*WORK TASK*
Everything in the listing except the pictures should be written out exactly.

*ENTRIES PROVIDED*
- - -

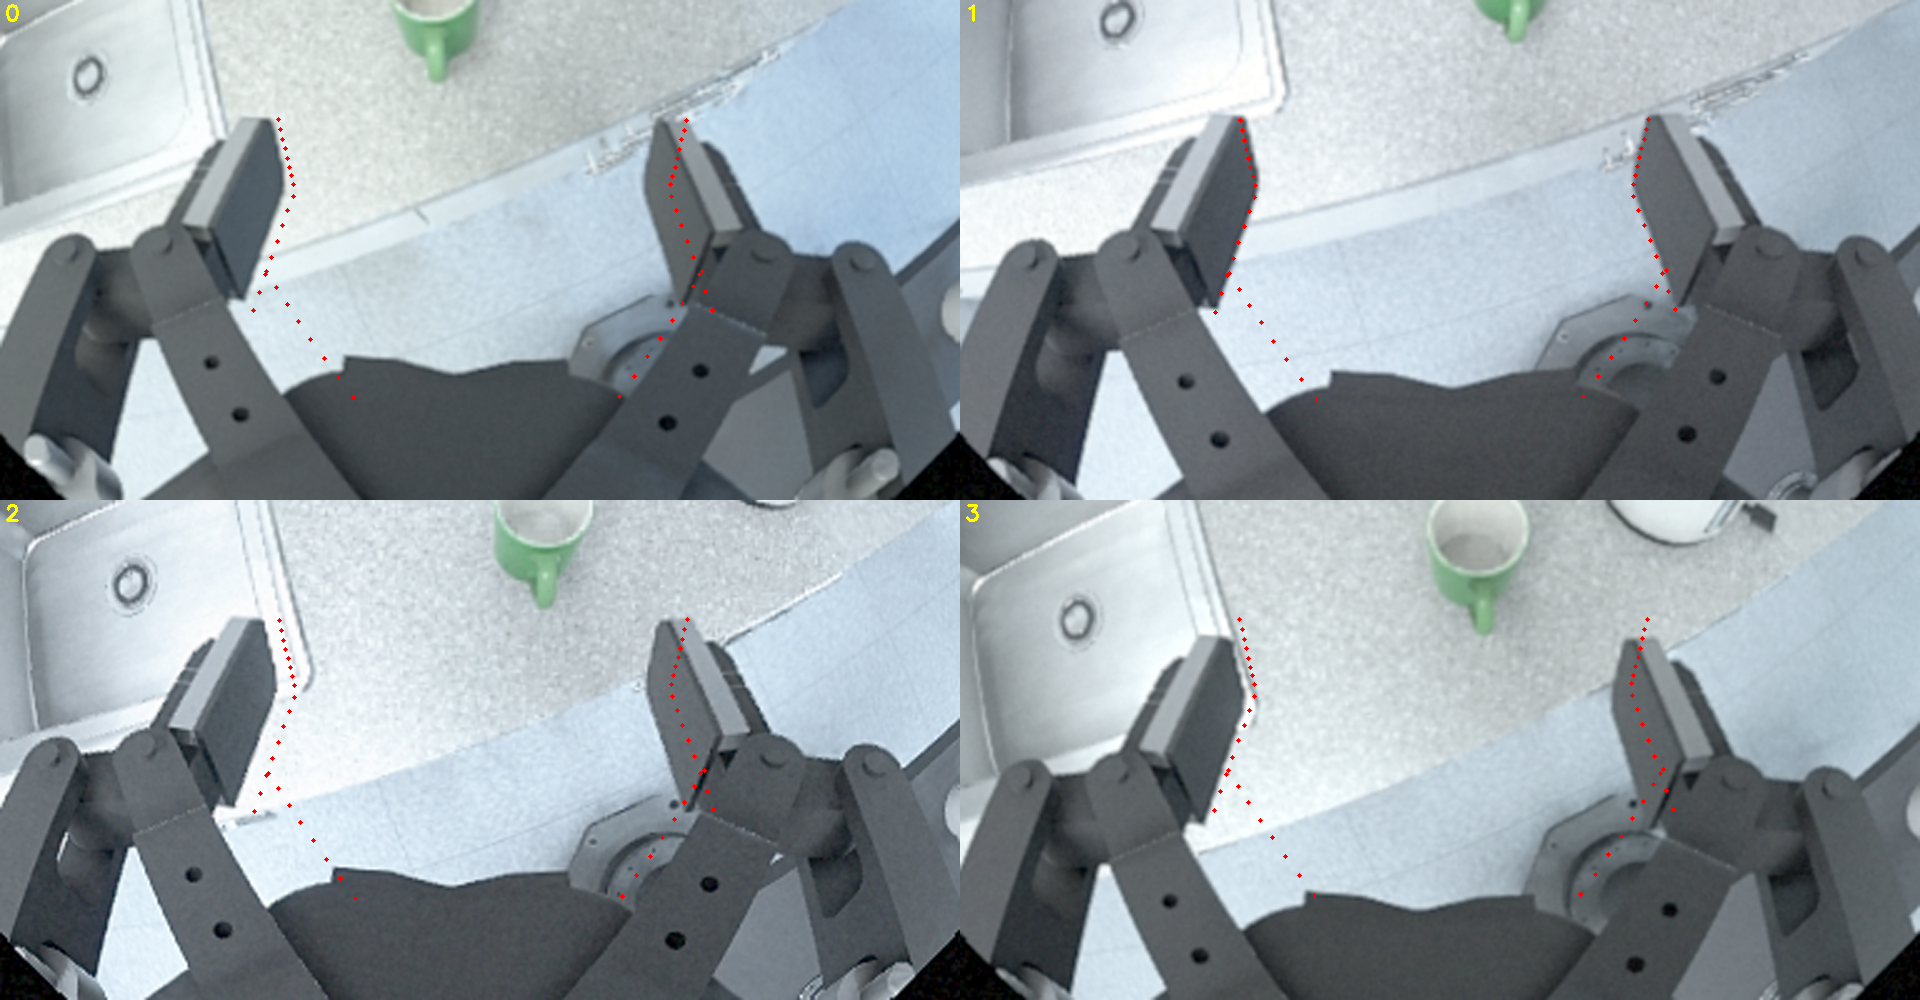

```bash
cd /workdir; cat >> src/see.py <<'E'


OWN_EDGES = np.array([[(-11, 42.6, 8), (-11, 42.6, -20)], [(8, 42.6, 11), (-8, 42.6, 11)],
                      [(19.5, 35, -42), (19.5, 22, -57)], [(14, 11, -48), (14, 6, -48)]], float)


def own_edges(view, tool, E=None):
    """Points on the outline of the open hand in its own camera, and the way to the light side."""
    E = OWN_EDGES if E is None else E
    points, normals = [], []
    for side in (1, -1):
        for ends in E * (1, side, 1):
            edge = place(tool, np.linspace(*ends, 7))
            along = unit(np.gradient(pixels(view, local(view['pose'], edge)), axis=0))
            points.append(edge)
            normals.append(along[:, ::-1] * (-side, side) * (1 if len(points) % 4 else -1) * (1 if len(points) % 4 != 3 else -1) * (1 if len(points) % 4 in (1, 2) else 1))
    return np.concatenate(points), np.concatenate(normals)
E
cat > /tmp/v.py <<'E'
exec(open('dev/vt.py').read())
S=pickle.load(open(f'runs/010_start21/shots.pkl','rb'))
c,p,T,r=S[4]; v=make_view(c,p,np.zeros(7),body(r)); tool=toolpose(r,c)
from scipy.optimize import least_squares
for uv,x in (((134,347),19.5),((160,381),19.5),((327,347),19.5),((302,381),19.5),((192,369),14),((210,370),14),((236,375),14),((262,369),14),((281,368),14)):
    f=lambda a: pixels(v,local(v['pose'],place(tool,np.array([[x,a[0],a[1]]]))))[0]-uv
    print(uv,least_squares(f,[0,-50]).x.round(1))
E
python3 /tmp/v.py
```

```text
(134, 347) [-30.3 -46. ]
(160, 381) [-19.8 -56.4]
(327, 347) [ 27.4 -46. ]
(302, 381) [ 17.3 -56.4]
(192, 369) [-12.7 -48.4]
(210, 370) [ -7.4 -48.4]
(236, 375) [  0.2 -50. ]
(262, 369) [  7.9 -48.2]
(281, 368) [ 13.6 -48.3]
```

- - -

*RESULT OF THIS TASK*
```bash
cd /workdir; cat >> src/see.py <<'E'


OWN_EDGES = np.array([[(-11, 42.6, 8), (-11, 42.6, -20)], [(8, 42.6, 11), (-8, 42.6, 11)],
                      [(19.5, 35, -42), (19.5, 22, -57)], [(14, 11, -48), (14, 6, -48)]], float)


def own_edges(view, tool, E=None):
    """Points on the outline of the open hand in its own camera, and the way to the light side."""
    E = OWN_EDGES if E is None else E
    points, normals = [], []
    for side in (1, -1):
        for ends in E * (1, side, 1):
            edge = place(tool, np.linspace(*ends, 7))
            along = unit(np.gradient(pixels(view, local(view['pose'], edge)), axis=0))
            points.append(edge)
            normals.append(along[:, ::-1] * (-side, side) * (1 if len(points) % 4 else -1) * (1 if len(points) % 4 != 3 else -1) * (1 if len(points) % 4 in (1, 2) else 1))
    return np.concatenate(points), np.concatenate(normals)
E
cat > /tmp/v.py <<'E'
exec(open('dev/vt.py').read())
S=pickle.load(open(f'runs/010_start21/shots.pkl','rb'))
c,p,T,r=S[4]; v=make_view(c,p,np.zeros(7),body(r)); tool=toolpose(r,c)
from scipy.optimize import least_squares
for uv,x in (((134,347),19.5),((160,381),19.5),((327,347),19.5),((302,381),19.5),((192,369),14),((210,370),14),((236,375),14),((262,369),14),((281,368),14)):
    f=lambda a: pixels(v,local(v['pose'],place(tool,np.array([[x,a[0],a[1]]]))))[0]-uv
    print(uv,least_squares(f,[0,-50]).x.round(1))
E
python3 /tmp/v.py
```

```text
(134, 347) [-30.3 -46. ]
(160, 381) [-19.8 -56.4]
(327, 347) [ 27.4 -46. ]
(302, 381) [ 17.3 -56.4]
(192, 369) [-12.7 -48.4]
(210, 370) [ -7.4 -48.4]
(236, 375) [  0.2 -50. ]
(262, 369) [  7.9 -48.2]
(281, 368) [ 13.6 -48.3]
```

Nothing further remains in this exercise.